Entre los acontecimientos modernos de la hermandad, se recuerda la visita que en 1900 hizo el Cardenal Spínola [...]. En 1936 la imagen de la Virgen fue salvada de la destrucción de la parroquia, gracias al celo de unos devotos, que la escondieron a tiempo, y en 1955 se bendijo el actual altar, adaptado de otro más antiguo.
La imagen de la Divina Pastora, toda de talla completa se atribuye a Ruíz Gijón, el mismo autor de la primera Pastora de Sevilla. Mide aproximadamente 1 metro de alto y aparece sentada sobre una peña o roca, con expresión serena, sonriente y apacible, rodeada de ovejas y corderitos. Muy cerca lleva una preciosa figurita de Jesús Niño, ataviado como Pastor, que se supone de finales del siglo XVIII.

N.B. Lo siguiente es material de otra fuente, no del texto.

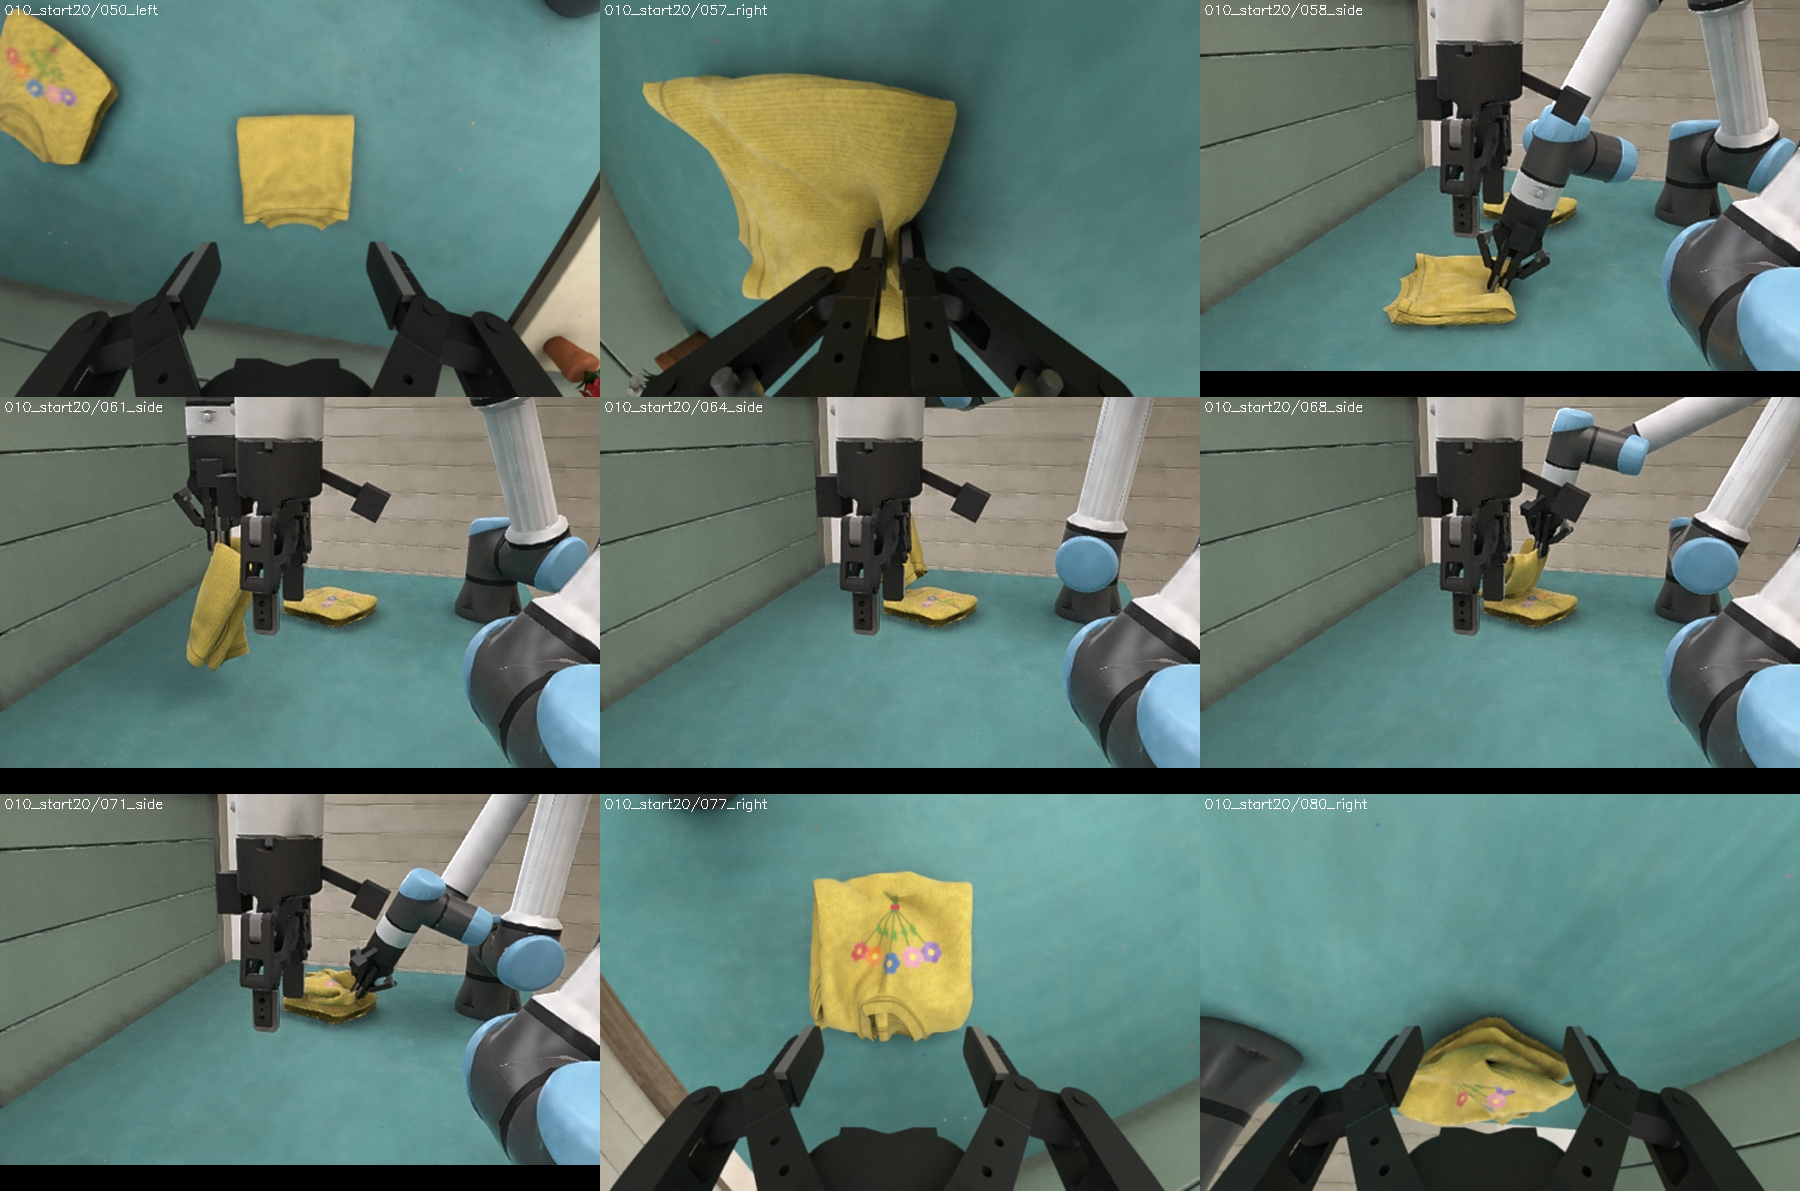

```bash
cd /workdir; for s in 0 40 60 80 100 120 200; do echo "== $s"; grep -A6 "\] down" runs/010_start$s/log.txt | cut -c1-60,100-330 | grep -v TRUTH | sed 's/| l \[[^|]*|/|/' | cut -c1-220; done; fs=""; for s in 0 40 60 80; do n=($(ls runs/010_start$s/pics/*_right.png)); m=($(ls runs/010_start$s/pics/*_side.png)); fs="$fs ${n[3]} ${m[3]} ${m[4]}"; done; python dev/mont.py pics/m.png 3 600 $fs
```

Las fiestas que le dedican por el mes de septiembre exceden toda ponderación, pues sin lugar a dudas son unas de las más típicas de Andalucía. Dan comienzo el día 7, víspera de su gloriosa Natividad, con alegres dianas que recorren al amanecer las calles del pueblo. Empieza la Novena a la Pastora y por la noche de este primer día sale el famoso Rosario en que las mujeres lucen sombreros y mantillas, escoltando al simpecado de la Virgen magníficas bandas de cornetas y tambores. El día 8 se repiten las tradicionales dianas y a las 11 de la mañana tiene lugar en la parroquia la fastuosa función principal, nuevamente con sombreros y mantillas, renovándose durante ella el juramento de defender la Realeza de la Virgen. Por la tarde hay corrida en la bonita Plaza de Toros de la Villa. Conforme van acercándose las 10 de la noche, los fieles se dan cita junto a la puerta de la parroquia y un clamor de gritos, de vítores y de lágrimas rasga el aire cuando en ella aparece la peregrina imagen, sobre artístico paso de plata, enmarcada entre as ramas de un cimbreante almendro. Todas las calles están engalanadas e iluminadas, con profusión de banderas, arcos y colgaduras. Al llegar el paso a la calle Martín Rey, sobre la una de la noche, es el momento cumbre de la jornada: Se apaga el alumbrado y un sacerdote, hijo del pueblo, sube a las andas para quitarle a la señora el sombrero que hasta ese momento cubría sus cabellos, dejándolo caído sobre su espalda. Entonces se encienden de repente todas las luces, llueven pétalos de rosa sobre el paso, se sueltan palomas, suena el himno nacional y cada cual se despacha como le dicta su entusiasmo y su cariño. Sólo un pastoreño podría explicar bien lo que en este momento supone para él, suponiendo que la emoción lo dejara expresarse. Con razón dijo el capuchino padre Ardales: “...la procesión de la noche con la imagen, entre arcos de flores y luces y el clamoreo del fervor del pueblo, es algo tan emotivo y fantástico, que se recuerda como un sueño o visión”.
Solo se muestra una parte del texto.